The American Friends Service Committee sent Walter Abel and Drew Pearson to inspect the camps and interview those involved. The men found 28 thousand families dependent on charity.
The unemployed, unionised workers and their families were in great need. Many had been out of work for between 6 and 16 months. The various strike funds were exhausted, and the local Red Cross officials had taken a partisan stand on the side of the mine operators – deeming that the miners were not deserving of charity because they had refused work (albeit at reduced pay).
‘The same principle which guided us in carrying relief to German and Russian children impels us to enter this new field,’ the AFSC wrote to the miners. ‘Christians cannot sit by and see children stunted in mind and body on account of the differences of opinion that exist between nations or between social groups.’
‘Economic strife does not justify the starving of innocent peoples,’ wrote the Executive Secretary of the AFSC in another letter, this time to the Red Cross. ‘... We are not partisan or taking sides with he strikers, although such a conclusion will be drawn by many people.’
Quaker relief work began in July. One of those involved was Freda Burkle who had helped plan the menus for the Quäkerspeisung – the mass feeding programme for children in Germany following WWI.
Children in the camps were examined by local doctors. By then there had been some improvement in conditions as miners had been able to plant gardens, but there were still many in need.
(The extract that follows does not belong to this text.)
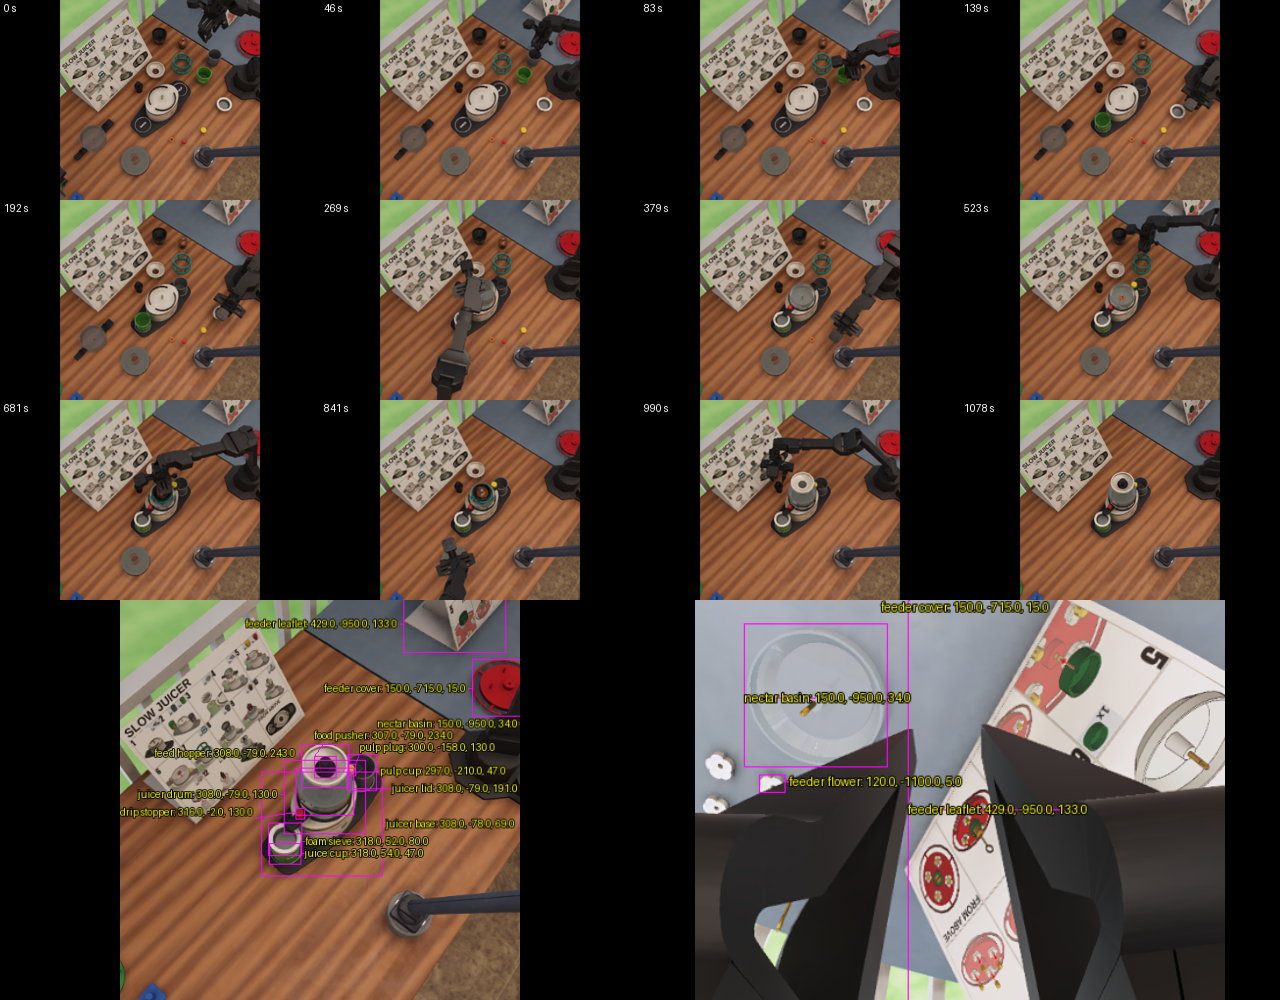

Friends established feeding stations for children who were 7% or more underweight. They provided supplementary food for up to 750 children at any one time.
The mines reopened in September 1922 and families were then able to buy food from company stores. However, Friends continued to provide clothing and welfare support for the miners’ families until Feb 1923
Friends judged that the two key successes of the programme had been to improve sympathy between miners and local public and to bring to the attention of the country as a whole that innocent children should not become the victims in an industrial dispute.